Nursing and Midwifery
If you want to work in an environment that's interesting, challenging and rewarding, a career in nursing or midwifery has plenty to offer. Nurses work in every health care setting, from emergency departments to patients' and clients' homes and with people of all ages and backgrounds. There are also many opportunities for midwives to work on antenatal, labour and postnatal wards and neonatal units as well as in the community, providing services in women's homes, local clinics, midwifery-led birth centres and GP surgeries.
As a nurse or midwife, the impact you have on other people's health and wellbeing is huge. So, if you're caring, compassionate and have a commitment to helping people, you'll find a role that suits you. There are few professions that offer so much in terms of job satisfaction and support, while giving you the chance to enhance people's lives during their times of need.

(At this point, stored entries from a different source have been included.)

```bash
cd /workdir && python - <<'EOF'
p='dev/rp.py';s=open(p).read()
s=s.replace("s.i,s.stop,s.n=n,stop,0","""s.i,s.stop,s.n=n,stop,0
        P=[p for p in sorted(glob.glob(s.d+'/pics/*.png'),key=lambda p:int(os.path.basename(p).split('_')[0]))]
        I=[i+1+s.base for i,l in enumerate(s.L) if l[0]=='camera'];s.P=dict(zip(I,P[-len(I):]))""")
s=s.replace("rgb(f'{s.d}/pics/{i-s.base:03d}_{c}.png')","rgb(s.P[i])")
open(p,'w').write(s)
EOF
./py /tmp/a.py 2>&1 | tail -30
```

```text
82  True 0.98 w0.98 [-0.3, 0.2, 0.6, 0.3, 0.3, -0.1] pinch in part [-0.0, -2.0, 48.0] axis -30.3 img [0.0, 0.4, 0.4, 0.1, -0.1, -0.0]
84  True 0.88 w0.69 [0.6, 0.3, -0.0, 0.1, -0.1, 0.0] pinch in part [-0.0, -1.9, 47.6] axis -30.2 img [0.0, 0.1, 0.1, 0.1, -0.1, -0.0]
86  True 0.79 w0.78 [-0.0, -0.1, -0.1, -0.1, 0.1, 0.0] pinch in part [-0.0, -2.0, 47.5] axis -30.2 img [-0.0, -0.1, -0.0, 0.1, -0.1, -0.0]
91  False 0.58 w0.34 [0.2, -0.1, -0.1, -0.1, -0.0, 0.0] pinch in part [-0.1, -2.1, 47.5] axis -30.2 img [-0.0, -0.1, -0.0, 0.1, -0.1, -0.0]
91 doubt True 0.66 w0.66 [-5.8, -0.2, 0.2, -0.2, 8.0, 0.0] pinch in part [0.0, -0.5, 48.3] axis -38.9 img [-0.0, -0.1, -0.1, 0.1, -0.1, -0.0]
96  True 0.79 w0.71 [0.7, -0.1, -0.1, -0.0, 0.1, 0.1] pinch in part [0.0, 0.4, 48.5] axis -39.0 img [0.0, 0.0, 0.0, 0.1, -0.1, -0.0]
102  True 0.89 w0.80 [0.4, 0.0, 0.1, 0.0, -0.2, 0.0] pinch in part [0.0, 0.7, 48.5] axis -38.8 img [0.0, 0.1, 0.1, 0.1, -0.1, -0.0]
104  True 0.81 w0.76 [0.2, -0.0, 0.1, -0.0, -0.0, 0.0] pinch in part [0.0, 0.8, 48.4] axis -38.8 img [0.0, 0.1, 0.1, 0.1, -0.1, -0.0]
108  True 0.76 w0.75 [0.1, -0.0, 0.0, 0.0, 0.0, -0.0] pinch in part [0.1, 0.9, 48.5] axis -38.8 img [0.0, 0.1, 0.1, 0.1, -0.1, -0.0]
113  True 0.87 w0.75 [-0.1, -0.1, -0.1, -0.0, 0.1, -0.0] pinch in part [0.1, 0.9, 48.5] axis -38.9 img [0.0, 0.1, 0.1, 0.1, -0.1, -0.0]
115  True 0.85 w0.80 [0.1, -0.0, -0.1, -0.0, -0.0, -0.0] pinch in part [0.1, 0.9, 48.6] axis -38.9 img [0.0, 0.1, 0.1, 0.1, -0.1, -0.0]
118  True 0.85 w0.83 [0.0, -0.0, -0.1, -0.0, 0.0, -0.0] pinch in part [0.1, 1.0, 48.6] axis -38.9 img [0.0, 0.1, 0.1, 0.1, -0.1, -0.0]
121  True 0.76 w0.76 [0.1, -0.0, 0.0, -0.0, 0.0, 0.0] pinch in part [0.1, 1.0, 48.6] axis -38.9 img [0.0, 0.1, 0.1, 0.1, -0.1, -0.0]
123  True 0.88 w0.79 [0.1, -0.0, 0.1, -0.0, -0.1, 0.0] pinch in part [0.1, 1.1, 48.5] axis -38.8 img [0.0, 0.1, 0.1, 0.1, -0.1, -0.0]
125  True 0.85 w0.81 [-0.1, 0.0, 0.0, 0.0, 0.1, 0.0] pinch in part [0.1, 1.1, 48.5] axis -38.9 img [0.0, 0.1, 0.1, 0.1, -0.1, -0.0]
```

Nurses are the largest staff group in the NHS/HSC. Nurses work in every type of health setting from Emergency Departments (ED) to patients' homes, with people of all ages and backgrounds.
You’ll train in one of the four fields of nursing - adult, child, learning disability or mental health. After gaining employment, you'll find there are lots of opportunities to progress your career and to specialise. Many of these opportunities will require experience and/or further training.
There are a number of careers in different areas of nursing and midwifery including adult, children’s and mental health.
Adult nursing involves working with adults with many different health conditions. These nurses use their skills to improve the quality of patients' lives, sometimes in difficult situations. Work may be based in hospital wards, clinics or, increasingly, community settings.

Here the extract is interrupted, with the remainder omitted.